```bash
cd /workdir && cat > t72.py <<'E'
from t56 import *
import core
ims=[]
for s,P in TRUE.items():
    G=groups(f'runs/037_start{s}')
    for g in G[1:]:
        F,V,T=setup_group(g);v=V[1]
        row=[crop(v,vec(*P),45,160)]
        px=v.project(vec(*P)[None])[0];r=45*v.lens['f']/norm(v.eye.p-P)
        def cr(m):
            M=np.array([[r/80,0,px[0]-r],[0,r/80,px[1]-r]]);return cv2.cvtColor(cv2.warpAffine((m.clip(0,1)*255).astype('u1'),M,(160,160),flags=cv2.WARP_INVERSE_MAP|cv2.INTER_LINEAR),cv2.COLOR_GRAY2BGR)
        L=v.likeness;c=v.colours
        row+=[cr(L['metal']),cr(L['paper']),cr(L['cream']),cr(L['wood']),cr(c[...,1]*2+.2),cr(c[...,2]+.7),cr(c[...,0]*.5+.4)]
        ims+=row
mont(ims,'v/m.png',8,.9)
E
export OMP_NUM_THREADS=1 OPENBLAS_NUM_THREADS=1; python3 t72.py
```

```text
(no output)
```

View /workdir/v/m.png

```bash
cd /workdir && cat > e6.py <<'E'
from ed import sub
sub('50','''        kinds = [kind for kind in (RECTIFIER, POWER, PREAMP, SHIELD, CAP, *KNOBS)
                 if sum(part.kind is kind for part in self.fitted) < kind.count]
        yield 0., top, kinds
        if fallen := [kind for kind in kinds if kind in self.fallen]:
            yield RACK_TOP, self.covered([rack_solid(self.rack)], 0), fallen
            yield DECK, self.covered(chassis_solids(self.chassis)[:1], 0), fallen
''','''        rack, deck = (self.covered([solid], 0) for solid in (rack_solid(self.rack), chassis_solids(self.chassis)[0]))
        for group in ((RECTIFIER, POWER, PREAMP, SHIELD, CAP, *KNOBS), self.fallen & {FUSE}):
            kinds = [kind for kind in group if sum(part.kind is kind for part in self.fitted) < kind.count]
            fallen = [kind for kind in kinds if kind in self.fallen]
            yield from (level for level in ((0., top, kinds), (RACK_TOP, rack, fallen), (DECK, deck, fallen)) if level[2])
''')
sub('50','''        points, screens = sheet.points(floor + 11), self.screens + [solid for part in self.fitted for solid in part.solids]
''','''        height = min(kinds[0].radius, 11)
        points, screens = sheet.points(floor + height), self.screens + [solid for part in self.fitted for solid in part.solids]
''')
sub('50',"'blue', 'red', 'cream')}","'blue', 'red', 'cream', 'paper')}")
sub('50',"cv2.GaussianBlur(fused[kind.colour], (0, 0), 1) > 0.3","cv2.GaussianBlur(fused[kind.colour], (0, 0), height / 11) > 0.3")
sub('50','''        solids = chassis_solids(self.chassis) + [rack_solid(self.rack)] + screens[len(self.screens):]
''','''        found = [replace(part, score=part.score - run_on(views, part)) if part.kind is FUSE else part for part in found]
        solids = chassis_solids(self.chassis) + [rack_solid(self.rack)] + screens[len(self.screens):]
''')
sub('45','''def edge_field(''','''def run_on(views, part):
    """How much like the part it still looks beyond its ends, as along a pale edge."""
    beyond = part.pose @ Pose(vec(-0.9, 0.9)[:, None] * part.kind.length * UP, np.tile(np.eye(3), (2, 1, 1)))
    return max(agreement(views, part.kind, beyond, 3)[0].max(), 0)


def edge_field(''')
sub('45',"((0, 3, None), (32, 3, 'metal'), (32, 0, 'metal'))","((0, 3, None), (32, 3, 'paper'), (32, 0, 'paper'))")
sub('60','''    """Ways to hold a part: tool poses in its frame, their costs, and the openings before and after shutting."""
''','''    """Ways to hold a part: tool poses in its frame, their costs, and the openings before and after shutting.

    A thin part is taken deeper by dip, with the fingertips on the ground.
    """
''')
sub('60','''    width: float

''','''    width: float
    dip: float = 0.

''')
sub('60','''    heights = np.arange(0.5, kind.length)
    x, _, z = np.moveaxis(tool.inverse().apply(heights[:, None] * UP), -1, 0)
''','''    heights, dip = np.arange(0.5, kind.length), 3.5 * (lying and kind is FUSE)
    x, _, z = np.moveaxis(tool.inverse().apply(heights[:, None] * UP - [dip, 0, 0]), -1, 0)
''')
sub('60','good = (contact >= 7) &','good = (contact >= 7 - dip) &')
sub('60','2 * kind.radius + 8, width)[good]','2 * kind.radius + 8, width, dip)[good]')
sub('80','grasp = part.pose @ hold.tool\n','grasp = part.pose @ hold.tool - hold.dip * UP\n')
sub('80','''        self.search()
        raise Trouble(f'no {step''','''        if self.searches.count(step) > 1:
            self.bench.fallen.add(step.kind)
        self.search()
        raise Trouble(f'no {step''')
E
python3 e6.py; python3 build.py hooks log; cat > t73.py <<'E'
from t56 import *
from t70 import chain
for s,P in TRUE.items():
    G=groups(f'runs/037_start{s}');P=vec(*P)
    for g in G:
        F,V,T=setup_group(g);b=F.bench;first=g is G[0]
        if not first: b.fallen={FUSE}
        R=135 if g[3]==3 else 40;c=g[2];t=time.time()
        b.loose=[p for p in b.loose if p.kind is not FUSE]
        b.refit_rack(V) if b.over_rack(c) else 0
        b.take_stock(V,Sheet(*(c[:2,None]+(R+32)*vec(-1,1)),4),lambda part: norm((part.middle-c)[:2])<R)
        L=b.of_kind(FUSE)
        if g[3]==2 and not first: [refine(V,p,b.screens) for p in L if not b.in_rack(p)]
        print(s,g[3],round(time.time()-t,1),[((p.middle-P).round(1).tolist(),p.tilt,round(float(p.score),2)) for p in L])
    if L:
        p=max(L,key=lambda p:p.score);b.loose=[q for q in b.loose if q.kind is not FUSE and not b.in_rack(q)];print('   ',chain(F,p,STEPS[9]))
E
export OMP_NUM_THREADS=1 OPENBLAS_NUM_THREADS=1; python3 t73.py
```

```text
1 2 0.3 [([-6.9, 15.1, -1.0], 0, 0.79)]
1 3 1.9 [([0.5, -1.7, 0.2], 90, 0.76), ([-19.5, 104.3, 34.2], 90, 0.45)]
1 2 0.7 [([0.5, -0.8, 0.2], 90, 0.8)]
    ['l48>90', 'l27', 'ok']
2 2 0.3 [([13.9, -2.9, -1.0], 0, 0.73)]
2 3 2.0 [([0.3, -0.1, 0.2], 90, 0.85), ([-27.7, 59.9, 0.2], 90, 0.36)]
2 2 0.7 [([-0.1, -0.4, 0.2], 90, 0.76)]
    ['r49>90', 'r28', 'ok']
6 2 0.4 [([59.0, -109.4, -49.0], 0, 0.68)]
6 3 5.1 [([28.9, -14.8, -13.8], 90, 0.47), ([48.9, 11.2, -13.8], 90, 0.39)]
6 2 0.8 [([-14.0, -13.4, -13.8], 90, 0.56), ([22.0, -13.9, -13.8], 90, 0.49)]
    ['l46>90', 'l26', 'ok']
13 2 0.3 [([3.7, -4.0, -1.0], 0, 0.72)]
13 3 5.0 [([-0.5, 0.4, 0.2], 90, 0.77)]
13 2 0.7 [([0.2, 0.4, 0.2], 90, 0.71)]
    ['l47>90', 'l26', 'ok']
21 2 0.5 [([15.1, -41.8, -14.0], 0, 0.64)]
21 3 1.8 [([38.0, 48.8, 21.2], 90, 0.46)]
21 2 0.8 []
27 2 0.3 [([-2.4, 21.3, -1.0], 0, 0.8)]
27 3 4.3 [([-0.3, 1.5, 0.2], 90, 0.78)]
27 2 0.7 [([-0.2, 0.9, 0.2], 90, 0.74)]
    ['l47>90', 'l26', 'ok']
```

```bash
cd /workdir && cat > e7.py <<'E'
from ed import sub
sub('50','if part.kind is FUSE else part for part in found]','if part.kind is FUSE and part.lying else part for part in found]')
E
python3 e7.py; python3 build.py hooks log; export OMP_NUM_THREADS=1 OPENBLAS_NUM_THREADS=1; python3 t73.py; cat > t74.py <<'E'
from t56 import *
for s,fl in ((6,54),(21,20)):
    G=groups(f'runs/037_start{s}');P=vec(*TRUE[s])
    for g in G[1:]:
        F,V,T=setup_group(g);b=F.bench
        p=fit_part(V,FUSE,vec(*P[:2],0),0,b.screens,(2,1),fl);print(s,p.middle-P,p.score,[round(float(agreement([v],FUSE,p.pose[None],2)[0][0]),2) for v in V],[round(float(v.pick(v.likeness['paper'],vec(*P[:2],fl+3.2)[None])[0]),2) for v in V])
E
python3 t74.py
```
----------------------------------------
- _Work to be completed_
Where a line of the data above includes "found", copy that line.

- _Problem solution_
''','''        found = [replace(part, score=part.score - run_on(views, part)) if part.kind is FUSE else part for part in found]
sub('50','if part.kind is FUSE else part for part in found]','if part.kind is FUSE and part.lying else part for part in found]')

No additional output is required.